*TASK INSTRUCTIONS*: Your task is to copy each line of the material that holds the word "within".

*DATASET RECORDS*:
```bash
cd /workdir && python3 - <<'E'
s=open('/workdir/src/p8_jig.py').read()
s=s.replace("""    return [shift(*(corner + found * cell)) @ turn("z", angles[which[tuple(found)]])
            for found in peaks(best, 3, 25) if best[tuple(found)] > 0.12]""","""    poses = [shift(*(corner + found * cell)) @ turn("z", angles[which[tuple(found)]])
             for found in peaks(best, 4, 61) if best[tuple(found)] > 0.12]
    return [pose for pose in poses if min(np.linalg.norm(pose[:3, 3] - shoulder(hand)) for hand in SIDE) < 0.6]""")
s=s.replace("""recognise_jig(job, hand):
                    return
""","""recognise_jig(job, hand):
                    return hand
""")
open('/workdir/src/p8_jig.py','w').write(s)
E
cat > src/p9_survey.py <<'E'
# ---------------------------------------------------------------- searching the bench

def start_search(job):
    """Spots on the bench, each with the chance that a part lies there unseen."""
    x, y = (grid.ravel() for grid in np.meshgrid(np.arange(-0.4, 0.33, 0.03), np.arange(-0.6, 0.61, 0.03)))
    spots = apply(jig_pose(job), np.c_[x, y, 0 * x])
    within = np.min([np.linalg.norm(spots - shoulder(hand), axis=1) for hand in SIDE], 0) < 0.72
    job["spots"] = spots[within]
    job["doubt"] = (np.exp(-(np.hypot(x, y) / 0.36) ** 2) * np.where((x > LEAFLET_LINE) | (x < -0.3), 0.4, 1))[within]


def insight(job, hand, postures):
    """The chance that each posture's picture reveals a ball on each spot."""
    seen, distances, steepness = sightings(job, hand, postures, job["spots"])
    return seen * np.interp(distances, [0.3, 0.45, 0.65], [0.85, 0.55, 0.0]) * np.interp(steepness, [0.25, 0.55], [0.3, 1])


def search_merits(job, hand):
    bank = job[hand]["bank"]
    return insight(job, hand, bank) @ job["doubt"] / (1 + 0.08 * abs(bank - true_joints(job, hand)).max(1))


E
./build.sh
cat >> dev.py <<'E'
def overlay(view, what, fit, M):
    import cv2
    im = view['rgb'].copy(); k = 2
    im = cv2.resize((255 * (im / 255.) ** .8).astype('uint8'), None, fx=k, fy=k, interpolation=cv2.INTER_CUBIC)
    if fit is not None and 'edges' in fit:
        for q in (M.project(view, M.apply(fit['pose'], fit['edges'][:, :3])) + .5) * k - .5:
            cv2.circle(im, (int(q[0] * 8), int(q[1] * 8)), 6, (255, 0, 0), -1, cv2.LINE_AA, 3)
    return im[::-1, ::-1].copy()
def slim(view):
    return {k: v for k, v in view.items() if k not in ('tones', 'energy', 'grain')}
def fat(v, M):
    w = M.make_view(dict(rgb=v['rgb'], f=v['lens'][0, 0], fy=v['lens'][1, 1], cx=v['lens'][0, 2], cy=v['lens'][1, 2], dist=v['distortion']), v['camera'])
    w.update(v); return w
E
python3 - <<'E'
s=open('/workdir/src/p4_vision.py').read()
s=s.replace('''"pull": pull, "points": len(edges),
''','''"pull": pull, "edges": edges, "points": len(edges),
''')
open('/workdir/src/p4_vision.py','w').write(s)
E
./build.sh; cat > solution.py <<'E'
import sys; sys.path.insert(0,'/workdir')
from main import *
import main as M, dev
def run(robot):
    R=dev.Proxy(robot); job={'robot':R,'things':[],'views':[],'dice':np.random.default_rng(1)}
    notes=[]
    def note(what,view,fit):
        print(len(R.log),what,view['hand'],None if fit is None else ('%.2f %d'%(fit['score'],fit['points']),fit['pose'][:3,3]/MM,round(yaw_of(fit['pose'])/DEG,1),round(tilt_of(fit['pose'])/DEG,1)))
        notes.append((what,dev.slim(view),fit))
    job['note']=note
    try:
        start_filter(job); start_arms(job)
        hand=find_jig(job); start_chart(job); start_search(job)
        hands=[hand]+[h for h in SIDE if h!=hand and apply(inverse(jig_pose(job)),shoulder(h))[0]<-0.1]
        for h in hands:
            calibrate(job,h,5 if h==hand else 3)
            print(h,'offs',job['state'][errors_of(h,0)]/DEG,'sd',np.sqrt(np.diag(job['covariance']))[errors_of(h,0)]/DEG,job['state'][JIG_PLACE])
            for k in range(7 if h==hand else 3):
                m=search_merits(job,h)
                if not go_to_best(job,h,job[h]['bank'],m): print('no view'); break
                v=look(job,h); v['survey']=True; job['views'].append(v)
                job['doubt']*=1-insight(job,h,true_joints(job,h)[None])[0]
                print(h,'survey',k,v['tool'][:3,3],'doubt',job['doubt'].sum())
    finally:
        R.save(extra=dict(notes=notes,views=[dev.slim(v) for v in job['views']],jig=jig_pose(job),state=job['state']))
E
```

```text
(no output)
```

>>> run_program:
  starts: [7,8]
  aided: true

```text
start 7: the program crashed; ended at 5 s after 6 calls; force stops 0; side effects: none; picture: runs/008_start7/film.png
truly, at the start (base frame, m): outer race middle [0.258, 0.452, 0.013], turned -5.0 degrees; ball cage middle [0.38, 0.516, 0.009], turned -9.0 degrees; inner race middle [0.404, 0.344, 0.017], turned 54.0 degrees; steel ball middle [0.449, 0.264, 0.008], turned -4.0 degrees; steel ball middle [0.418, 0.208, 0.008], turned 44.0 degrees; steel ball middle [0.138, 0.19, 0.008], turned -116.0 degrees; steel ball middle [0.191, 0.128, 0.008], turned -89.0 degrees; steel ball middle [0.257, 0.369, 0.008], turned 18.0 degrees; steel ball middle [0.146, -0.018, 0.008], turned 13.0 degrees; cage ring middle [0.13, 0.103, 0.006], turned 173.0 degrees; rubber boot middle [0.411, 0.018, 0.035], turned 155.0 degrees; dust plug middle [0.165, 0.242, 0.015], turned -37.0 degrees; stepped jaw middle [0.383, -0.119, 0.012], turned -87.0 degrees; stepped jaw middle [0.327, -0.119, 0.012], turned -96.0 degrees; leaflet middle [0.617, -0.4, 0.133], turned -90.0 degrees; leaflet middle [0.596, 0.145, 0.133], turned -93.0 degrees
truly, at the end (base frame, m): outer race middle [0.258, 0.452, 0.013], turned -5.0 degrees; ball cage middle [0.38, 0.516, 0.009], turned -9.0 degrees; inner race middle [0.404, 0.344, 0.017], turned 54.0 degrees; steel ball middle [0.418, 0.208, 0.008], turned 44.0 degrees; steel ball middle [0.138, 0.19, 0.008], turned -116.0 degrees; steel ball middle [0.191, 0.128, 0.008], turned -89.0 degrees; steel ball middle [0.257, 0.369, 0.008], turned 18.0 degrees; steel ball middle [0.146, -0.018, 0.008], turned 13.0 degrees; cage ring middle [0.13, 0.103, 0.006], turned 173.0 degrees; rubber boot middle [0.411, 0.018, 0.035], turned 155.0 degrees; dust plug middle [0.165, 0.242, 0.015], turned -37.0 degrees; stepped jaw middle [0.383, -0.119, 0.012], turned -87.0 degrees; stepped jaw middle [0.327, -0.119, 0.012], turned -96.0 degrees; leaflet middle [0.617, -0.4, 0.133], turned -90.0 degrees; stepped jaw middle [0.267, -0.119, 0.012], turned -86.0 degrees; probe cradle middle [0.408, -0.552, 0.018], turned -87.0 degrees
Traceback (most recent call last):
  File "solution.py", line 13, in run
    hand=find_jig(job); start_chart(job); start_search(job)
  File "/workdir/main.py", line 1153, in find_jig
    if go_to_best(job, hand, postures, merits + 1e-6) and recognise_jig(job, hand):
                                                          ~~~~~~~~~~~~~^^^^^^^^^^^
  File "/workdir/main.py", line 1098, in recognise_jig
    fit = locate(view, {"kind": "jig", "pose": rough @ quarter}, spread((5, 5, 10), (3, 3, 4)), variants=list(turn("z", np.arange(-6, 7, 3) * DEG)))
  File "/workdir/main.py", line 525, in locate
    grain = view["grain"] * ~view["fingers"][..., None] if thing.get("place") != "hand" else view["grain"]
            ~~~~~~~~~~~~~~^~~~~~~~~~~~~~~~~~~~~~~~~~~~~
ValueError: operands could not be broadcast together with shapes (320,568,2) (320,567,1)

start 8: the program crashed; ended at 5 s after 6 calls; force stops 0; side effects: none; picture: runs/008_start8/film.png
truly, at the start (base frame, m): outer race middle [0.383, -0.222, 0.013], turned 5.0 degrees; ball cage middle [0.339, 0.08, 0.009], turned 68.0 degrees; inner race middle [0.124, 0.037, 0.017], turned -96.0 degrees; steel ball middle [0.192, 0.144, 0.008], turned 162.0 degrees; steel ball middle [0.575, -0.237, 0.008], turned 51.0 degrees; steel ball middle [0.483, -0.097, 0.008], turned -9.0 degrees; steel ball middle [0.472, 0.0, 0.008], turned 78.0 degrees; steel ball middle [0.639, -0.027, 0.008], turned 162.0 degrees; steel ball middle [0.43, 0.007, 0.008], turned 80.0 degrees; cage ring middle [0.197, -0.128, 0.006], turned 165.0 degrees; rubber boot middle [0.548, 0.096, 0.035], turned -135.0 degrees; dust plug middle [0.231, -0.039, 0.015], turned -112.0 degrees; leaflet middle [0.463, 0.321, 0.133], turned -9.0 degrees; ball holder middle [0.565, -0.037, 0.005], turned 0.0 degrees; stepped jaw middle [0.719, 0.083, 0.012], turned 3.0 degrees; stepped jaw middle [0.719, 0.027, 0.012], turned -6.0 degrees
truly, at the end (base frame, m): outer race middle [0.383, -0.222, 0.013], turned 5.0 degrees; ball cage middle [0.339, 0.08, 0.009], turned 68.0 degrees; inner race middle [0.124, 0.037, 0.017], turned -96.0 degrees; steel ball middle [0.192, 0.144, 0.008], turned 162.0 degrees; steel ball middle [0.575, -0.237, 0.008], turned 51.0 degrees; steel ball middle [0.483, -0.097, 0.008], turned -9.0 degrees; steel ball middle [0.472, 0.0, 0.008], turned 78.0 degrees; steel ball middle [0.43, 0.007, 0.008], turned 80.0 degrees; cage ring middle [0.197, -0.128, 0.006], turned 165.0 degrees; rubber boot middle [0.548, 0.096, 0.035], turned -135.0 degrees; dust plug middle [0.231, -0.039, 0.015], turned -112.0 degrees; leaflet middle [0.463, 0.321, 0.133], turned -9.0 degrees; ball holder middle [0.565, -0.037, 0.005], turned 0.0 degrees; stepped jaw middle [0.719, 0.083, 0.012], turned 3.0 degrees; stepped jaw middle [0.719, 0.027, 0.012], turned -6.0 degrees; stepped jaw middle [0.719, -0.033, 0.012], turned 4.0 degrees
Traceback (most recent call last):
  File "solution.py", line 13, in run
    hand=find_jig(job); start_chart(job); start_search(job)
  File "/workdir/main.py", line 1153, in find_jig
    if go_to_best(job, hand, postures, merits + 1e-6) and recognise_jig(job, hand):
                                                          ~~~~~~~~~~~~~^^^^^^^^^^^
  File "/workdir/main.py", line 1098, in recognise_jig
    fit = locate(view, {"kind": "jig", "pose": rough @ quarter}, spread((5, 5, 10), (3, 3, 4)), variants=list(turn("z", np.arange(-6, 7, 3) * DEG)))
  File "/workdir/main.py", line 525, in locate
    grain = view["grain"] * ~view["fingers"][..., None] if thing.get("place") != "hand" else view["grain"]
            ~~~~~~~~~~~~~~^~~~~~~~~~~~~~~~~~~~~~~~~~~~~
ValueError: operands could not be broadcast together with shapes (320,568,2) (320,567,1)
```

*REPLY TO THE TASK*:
    within = np.min([np.linalg.norm(spots - shoulder(hand), axis=1) for hand in SIDE], 0) < 0.72
    job["spots"] = spots[within]
    job["doubt"] = (np.exp(-(np.hypot(x, y) / 0.36) ** 2) * np.where((x > LEAFLET_LINE) | (x < -0.3), 0.4, 1))[within]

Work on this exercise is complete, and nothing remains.